江戸時代、破天荒な絵師・葛飾北斎と、彼の娘であり弟子でもあった葛飾応為。「美人画では父を凌ぐ」と言われた才を持ち北斎の右腕として、そして数少ない女性の絵師として、人生を描きぬいた応為。夫と喧嘩し離縁、北斎のもとに出戻ったお栄(のちの応為)は、すでに有名な絵師だったがより高みを目指し、絵のことしか頭にない父・北斎と再び暮らし始めた。絵筆を握る父の背中を見つめながら、お栄もいつしか絵を描き始める。絵師として生きる覚悟を決めたお栄に北斎は名前を送る。――それが「葛飾応為」。それは、いつも北斎が「おーい、飯!おーい、筆!」と、何かにつけて、お栄に用を頼むことから付けられた、師匠から弟子へ、父から娘へと渡された名前だ。茶も入れられず、針仕事もできないが、親ゆずりの画才と豪胆さで、男社会を駆け抜けていった先駆的な女性アーティスト・葛飾応為とは。自分の心に正直に自由に生きた彼女が、最後にたどり着いた幸せとは——。監督・脚本を手がけるのは大森立嗣。主人公・葛飾応為を演じるのは長澤まさみ長澤にとって本作は初の時代劇主演作となる。
一昨年の秋に撮影されたという本作だが、その期間を「あっという間に時は流れて」と話す長澤は「愛着があった分、寂しいなという思いがあって。そういう気持ちにさせてくれる作品になったことも嬉しい」と感慨深げな様子を見せた。自身が演じた応為については「この時代でもこんなに自分の思う通りに生きることができるんだなと思ったら、今の女性像にも通じるものがあると思う」と話し、「私自身も、自分のやりたいことに向かっていく心意気を学んだ気がして、応為から得られるものが多かった」と撮影の日々を振り返った。

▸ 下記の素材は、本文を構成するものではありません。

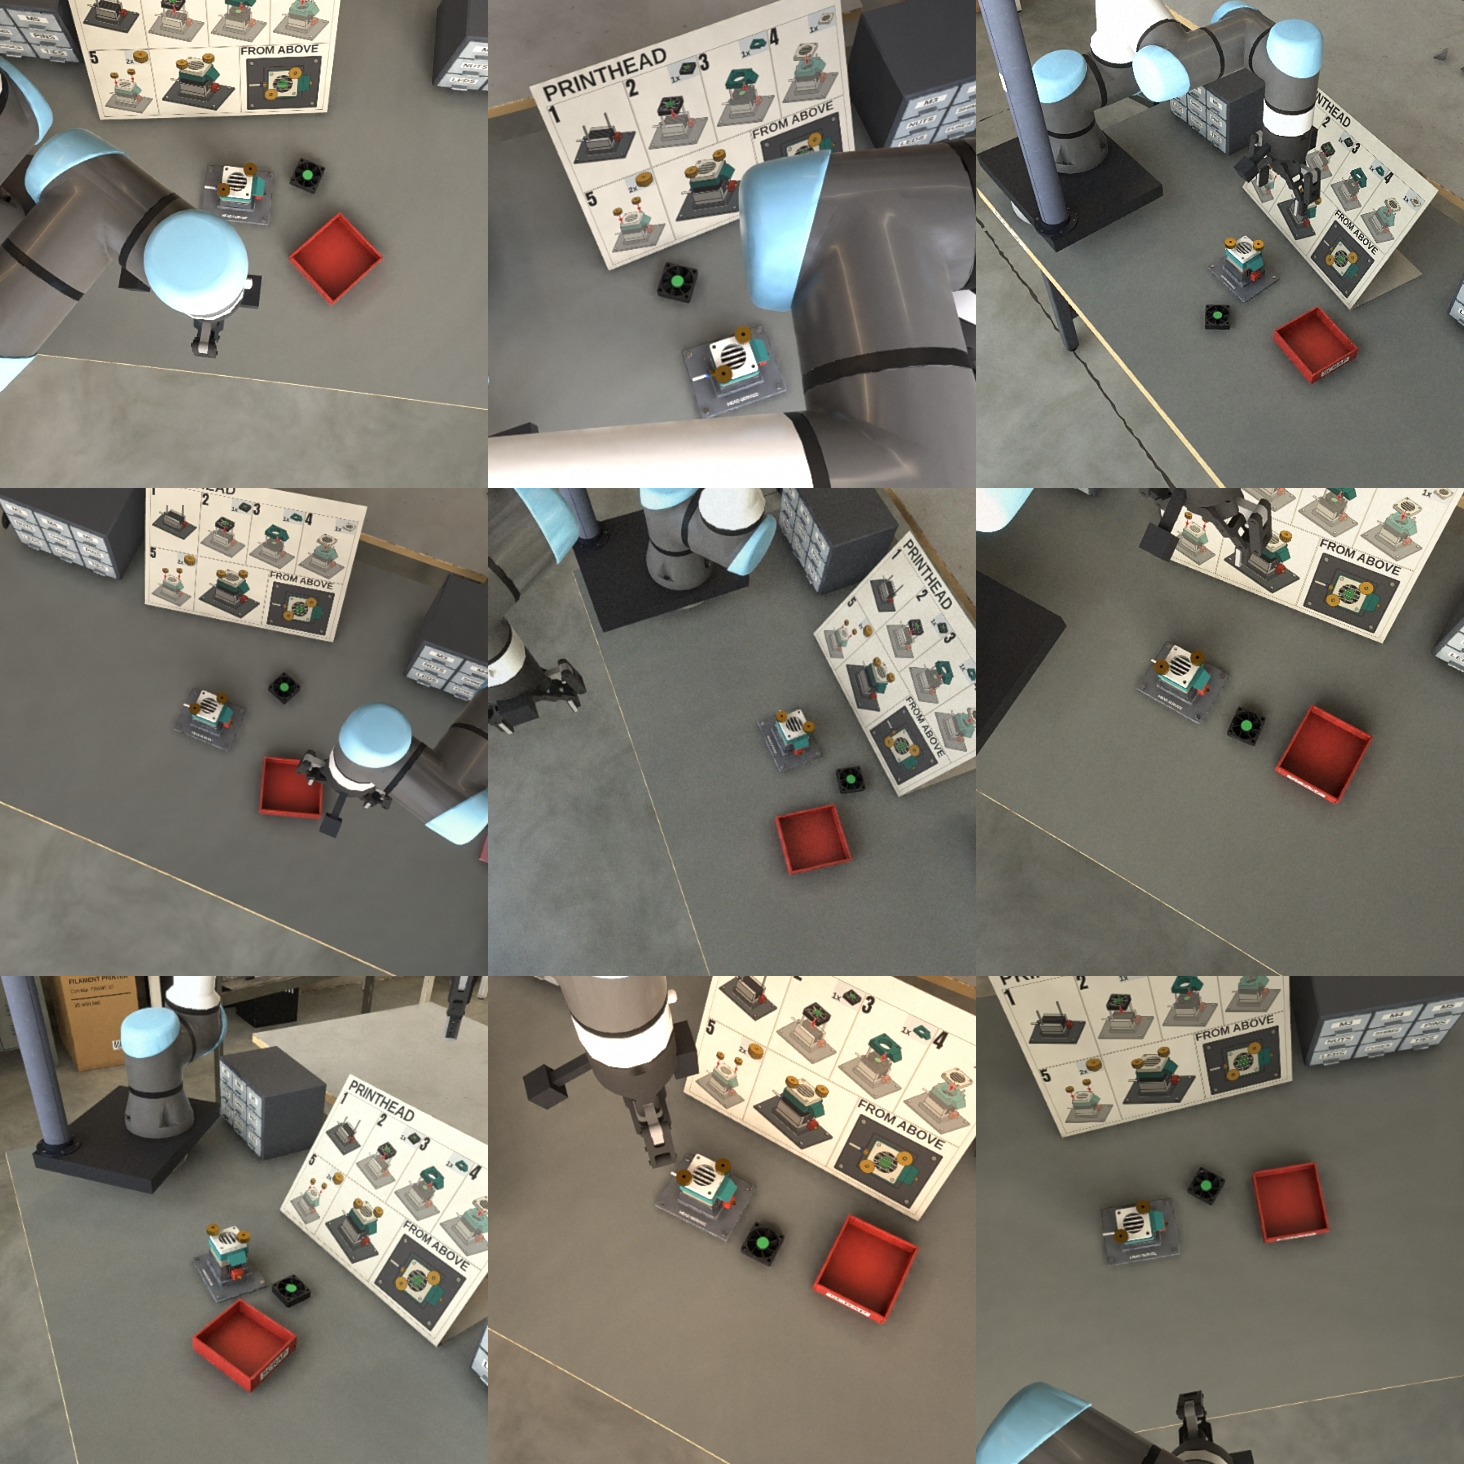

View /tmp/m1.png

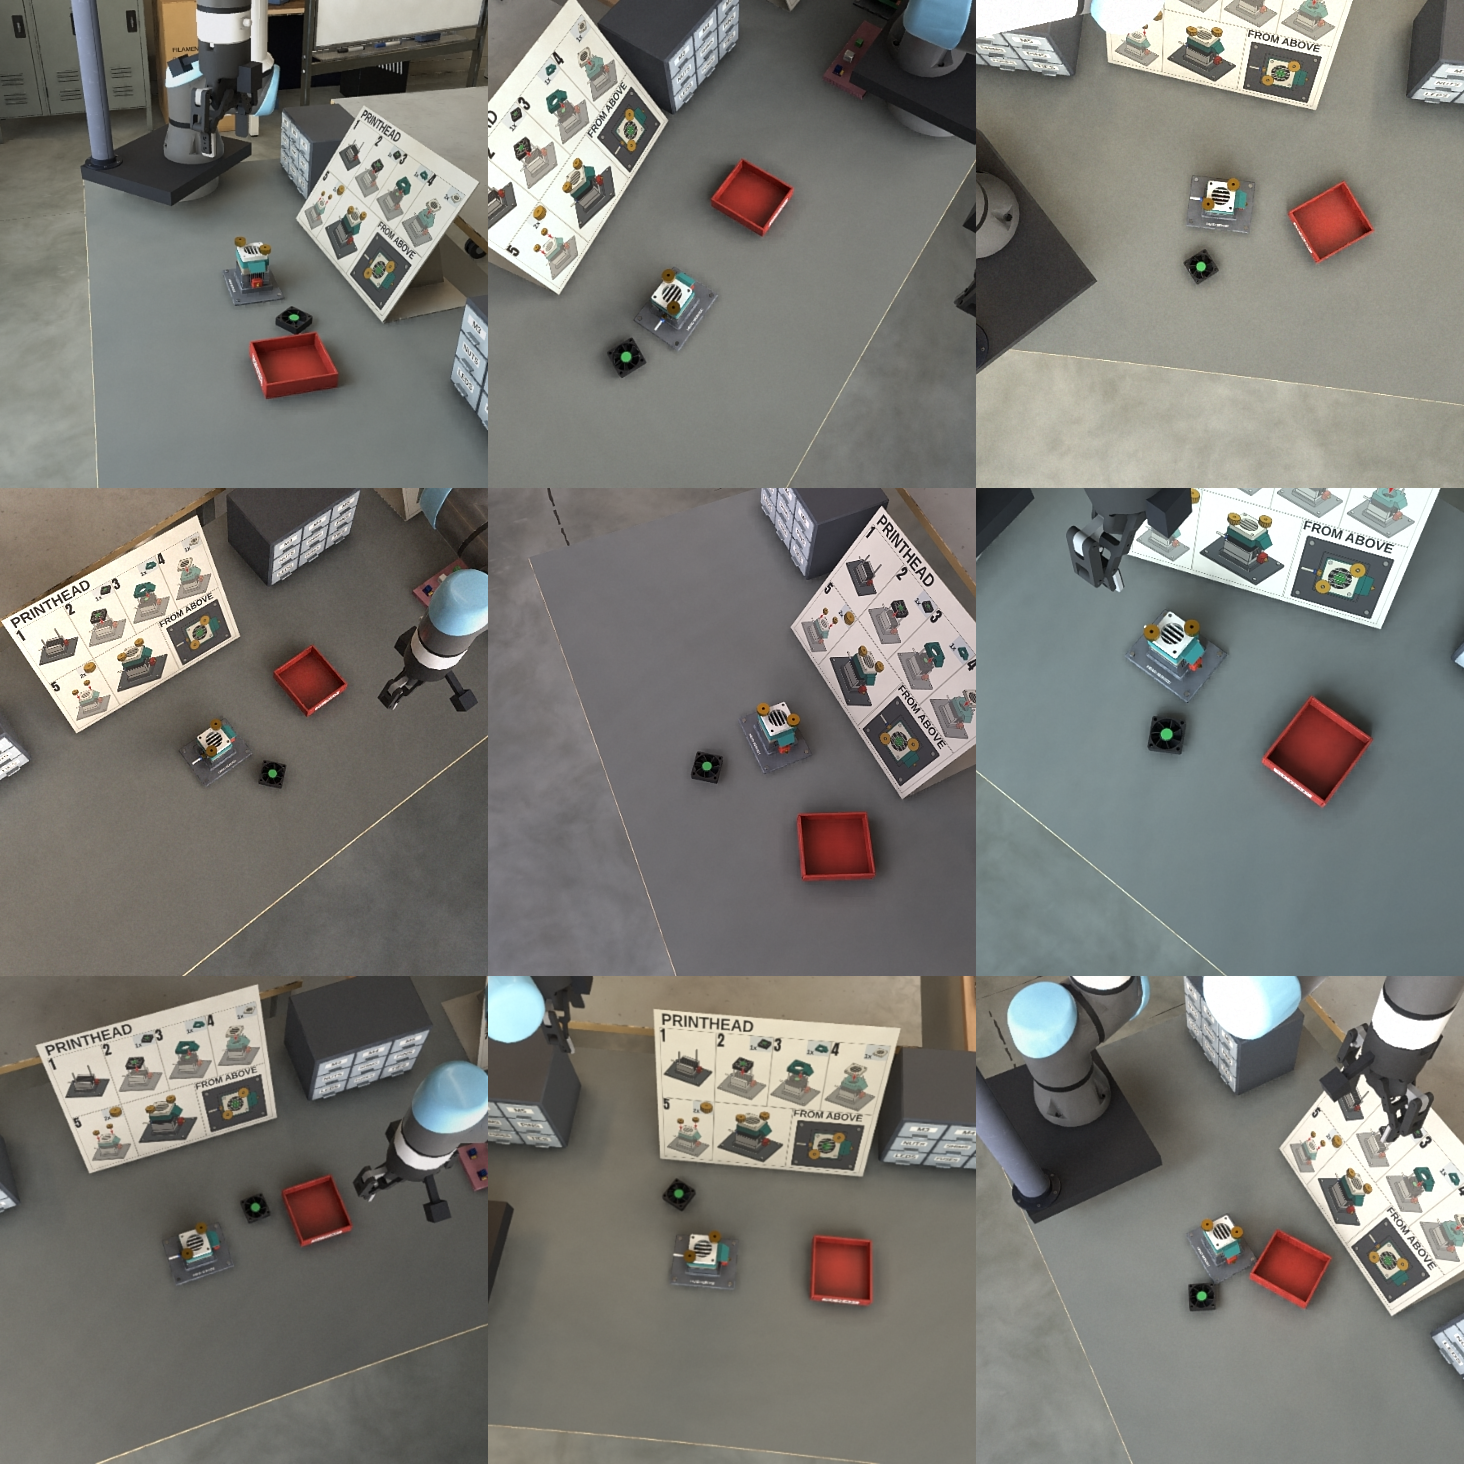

“この映画の長澤まさみは最高かもしれない”と話している大森監督だが「応為という役が長澤さんに合っていると勝手に思っていて」と思いを明かし、「生きてきた人生がそのまま応為という役に乗っかってくれた気がした。演技から長澤さんの生きざまが見えてくる感じ。この人を肯定することで映画が生きてくる、私たちは生きやすくなるんじゃないかと感じた」と絶賛した。
劇中では吹き替えなしで絵を描くシーンを演じたという長澤、髙橋、永瀬の3人。髙橋は「撮影が終わったら練習する小屋があって、3人で一言も話さずそれぞれの絵を描き続ける」と明かし、葛飾北斎を演じる永瀬は「(北斎は)みんなが認める天才ですからね」と苦労も多かったようで、「2人(長澤と髙橋)がうまいんだもん。僕は必死についていこうという感じでひたすら練習していました」と練習を続けたという。さらに永瀬は「ちょっと持ち方が変わってますよね」といい、長澤も「笛を立てて、初めての持ち方で練習していました」と明かした。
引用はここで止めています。